AHA Today

AHA Member Spotlight: Alice Browne

Matthew Keough | May 13, 2015

AHA members are involved in all fields of history, with wide-ranging specializations, interests, and areas of employment. To recognize our talented and eclectic membership, AHA Today features a regular AHA Member Spotlight series.

Browne_photoAlice Browne is a librarian at the New-York Historical Society. She lives in Brooklyn, New York, and has been a member since 1986.

Alma maters: BA, Classics, Newnham College, Cambridge, 1969; MPhil, Combined Historical Studies, Warburg Institute, University of London, 1971; PhD, Combined Historical Studies, Warburg Institute, University of London, 1975

Fields of interest: history of ideas, women’s history

When did you first develop an interest in history?
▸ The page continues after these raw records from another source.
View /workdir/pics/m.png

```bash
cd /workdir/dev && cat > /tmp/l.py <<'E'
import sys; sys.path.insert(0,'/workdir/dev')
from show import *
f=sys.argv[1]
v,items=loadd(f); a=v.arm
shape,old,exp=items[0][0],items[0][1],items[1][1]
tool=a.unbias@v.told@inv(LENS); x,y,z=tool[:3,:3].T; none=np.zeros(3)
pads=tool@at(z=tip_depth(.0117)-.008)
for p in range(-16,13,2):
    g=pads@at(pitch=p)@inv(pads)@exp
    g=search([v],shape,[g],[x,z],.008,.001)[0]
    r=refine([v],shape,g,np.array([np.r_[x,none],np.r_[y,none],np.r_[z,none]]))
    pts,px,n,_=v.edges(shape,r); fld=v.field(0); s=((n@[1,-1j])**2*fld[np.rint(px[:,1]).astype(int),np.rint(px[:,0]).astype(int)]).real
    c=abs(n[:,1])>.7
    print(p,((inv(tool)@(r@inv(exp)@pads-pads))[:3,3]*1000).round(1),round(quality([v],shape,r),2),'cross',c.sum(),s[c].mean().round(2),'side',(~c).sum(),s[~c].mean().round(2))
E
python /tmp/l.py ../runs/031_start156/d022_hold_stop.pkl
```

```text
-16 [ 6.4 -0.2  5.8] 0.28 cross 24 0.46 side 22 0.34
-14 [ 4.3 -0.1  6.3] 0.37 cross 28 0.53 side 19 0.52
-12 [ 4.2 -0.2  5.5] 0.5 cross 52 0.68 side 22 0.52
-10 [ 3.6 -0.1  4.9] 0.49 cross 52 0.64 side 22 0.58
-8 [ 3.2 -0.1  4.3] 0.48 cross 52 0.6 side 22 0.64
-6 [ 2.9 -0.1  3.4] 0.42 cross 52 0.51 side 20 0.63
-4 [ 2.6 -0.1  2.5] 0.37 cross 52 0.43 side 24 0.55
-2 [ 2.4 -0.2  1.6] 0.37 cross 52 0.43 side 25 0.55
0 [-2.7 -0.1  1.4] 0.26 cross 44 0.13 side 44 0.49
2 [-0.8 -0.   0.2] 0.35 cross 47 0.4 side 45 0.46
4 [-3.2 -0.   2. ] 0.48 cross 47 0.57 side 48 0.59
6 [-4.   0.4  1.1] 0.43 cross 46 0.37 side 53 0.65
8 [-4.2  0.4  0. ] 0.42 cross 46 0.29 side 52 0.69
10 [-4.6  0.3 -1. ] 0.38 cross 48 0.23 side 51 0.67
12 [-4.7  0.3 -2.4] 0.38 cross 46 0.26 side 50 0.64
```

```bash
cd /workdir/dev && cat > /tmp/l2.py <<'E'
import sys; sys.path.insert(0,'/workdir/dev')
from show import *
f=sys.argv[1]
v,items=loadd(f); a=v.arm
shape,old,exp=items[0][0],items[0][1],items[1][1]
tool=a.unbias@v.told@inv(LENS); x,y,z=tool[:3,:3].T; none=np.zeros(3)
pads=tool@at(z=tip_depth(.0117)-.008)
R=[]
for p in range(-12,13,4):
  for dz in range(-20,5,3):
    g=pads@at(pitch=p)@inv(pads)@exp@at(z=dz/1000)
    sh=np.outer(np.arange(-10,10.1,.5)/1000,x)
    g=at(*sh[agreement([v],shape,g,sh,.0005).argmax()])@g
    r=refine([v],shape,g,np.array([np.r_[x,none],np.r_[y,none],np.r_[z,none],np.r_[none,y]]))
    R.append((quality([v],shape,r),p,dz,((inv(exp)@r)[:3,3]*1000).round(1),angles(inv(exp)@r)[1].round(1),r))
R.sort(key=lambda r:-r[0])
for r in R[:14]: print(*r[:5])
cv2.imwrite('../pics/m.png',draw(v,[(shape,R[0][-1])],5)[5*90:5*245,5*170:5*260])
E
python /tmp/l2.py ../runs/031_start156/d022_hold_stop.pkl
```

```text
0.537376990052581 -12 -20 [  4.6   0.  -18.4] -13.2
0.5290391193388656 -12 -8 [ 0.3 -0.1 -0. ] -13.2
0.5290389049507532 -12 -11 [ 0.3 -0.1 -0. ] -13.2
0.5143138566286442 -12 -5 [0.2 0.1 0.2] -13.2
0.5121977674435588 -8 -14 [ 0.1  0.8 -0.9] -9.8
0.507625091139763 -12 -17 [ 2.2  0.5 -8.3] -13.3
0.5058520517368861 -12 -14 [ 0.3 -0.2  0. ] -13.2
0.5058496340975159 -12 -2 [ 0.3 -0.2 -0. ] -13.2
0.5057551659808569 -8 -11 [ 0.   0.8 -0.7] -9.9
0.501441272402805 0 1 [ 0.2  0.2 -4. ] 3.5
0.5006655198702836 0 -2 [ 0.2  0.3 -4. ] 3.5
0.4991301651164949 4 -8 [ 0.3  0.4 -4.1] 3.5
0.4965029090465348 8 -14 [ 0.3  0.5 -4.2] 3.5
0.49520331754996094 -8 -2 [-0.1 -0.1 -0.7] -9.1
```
I was interested in the past from childhood, and then came back to a sense of history in graduate school, after a period of being more interested in literature and philosophy.

What projects are you working on currently?

Currently my time is taken up with manuscript and pamphlet cataloging for the New-York Historical Society.

Have your interests changed since graduation? If so, how? 

Working as a librarian has given me a greater appreciation of the difficulty and importance of preserving the remains of the past. 

Is there an article, book, movie, blog etc. that you could recommend to fellow AHA members?

Two very different and extremely humane books: David Nirenberg, Anti-Judaism: The Western Tradition (2014), and Peter Barham, Forgotten Lunatics of the Great War (2007).

What do you value most about the history profession? 

Its seriousness about memory and the past, and its ability to include very different enterprises and points of view.

Why did you join the AHA? 

When I moved to the US, for job searches and to stay in touch with what other historians are doing.

Other than history, what are you passionate about?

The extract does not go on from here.